This appeal arises pursuant to the Texas Workers’ Compensation Act, TEX. LAB. CODE ANN. § 401.001 et seq. (1989 Act). A contested case hearing was held on December 3 , 2001. The hearing was continued and the record closed on December 20, 2001. With respect to the issues before him, the hearing officer determined that the appellant (claimant) was not in the course and scope of his employment at the time he was injured in a motor vehicle accident (MVA) on ____________, and that the claimant did not have disability because he did not sustain a compensable injury. The claimant appeals, arguing that the hearing officer’s determinations are not supported by sufficient evidence. In its response, the respondent (carrier) urges affirmance.
DECISION
Affirmed.
Section 401.011(12) states, in pertinent part, that the phrase “course and scope of employment” does not include:
(A) transportation to and from the place of employment unless:
(i)the transportation is furnished as a part of the contract of employment or is paid for by the employer;
(ii) the means of the transportation are under the control of the employer; or
(iii) the employee is directed in the employee’s employment to proceed from one place to another place.

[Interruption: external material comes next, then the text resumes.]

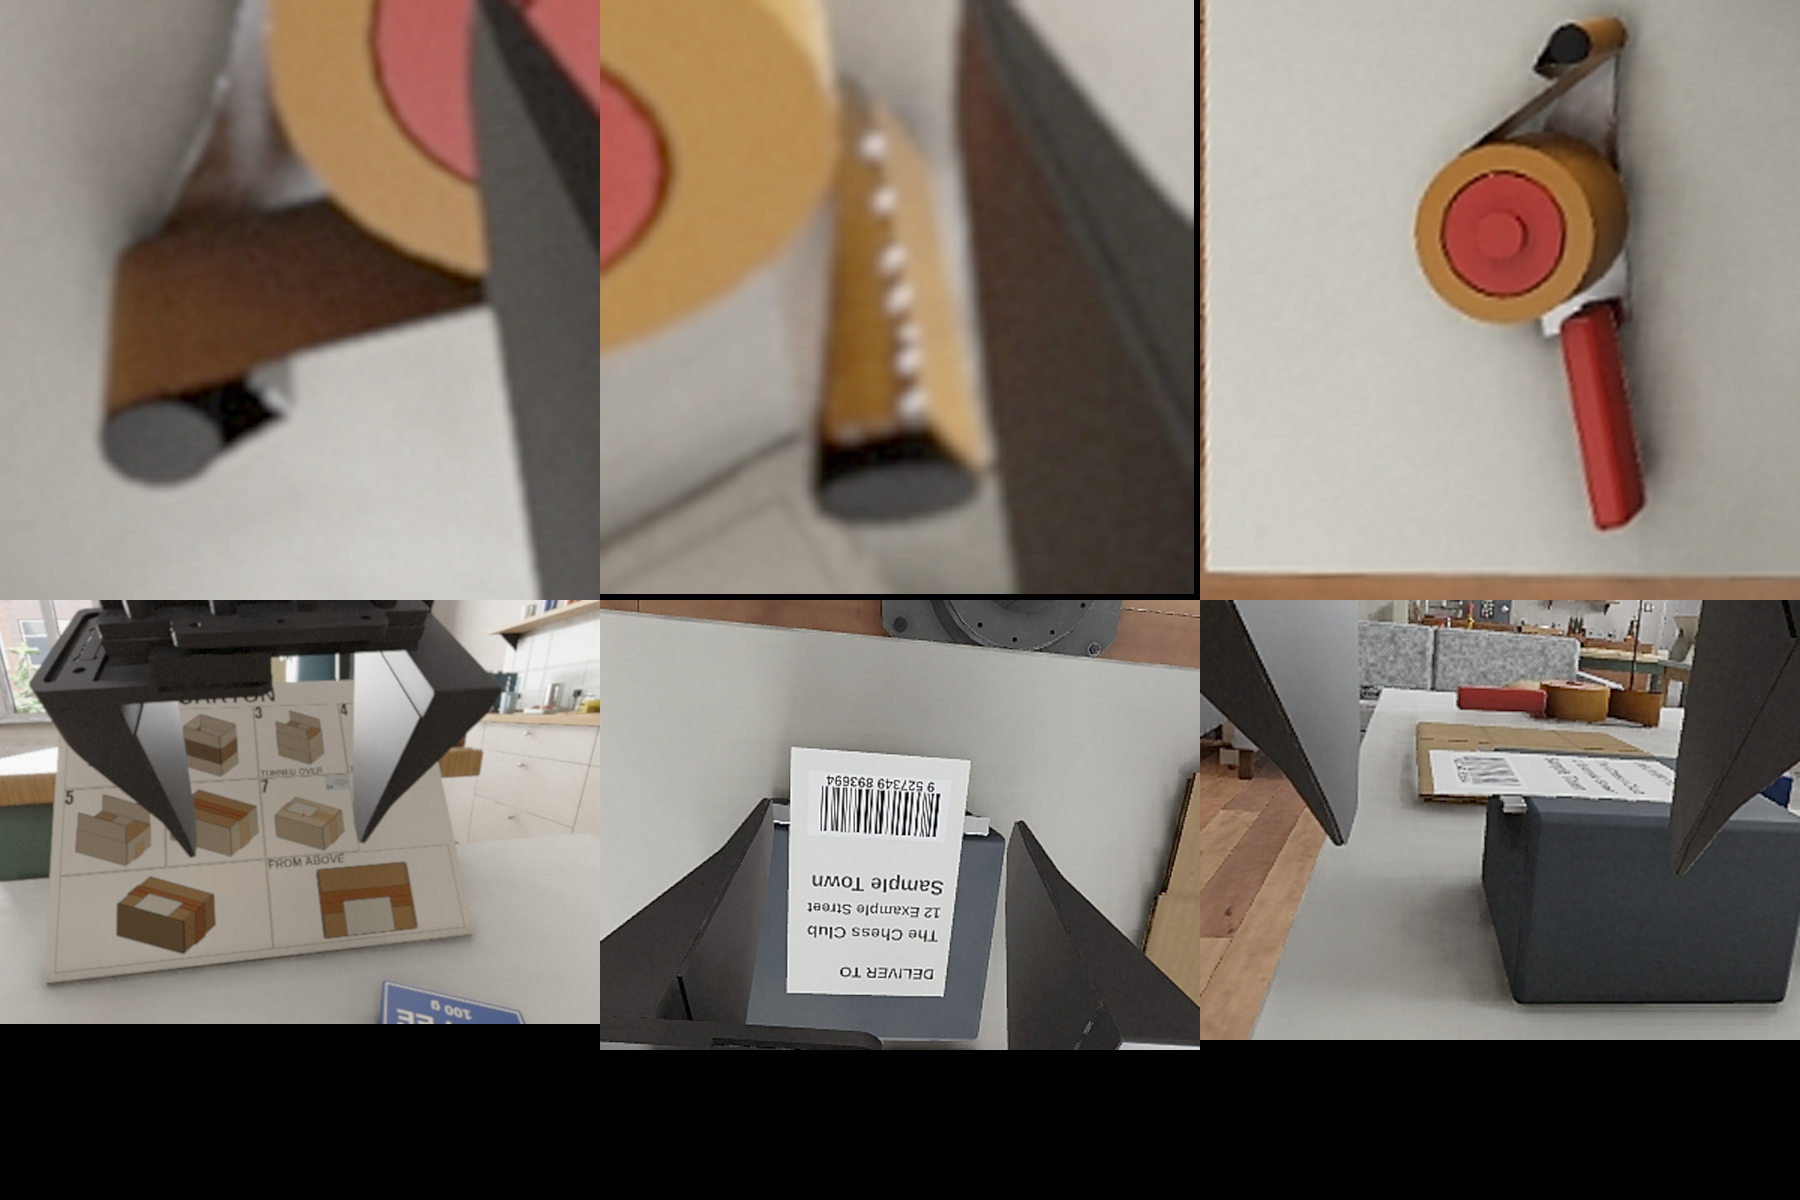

The claimant testified, and the parties stipulated, that he was employed as a welder for the employer. It is undisputed that the claimant sustained serious injuries in the ____________, MVA. The claimant contends that the hearing officer erred in determining that his injury was not sustained in the course and scope of his employment. He maintains that he was engaged in a special mission at the time of the MVA because he was directed by his employer to come to the field office to pick up some welding procedures and his personal tools before proceeding to the job site. The claimant’s supervisor testified that he did not remember telling the claimant to come to the field office to pick up welding procedures; that he did not think there were any such welding procedures for the job to which the claimant had been assigned; that he would not have had a problem with the claimant if the claimant had driven straight to the job site on the date of the injury; that there were tools available at the job site which the employer’s day crew had been using; and that the claimant could have completed the job with those tools rather than his own. The claimant asserts error in the hearing officer’s statement that “the claimant was apparently not an employee of the employer as such . . . .” It is evident from the record that the hearing officer accepted the parties’ stipulation that the claimant was an employee of the employer. Indeed, the hearing officer so found in Finding of Fact No. 1.A. As such, the hearing officer’s statement in his discussion is somewhat puzzling. However, it appears that the statement is more in the nature of an acknowledgment that the claimant did not have a fixed work schedule with the employer and that his work hours varied depending upon his job assignments.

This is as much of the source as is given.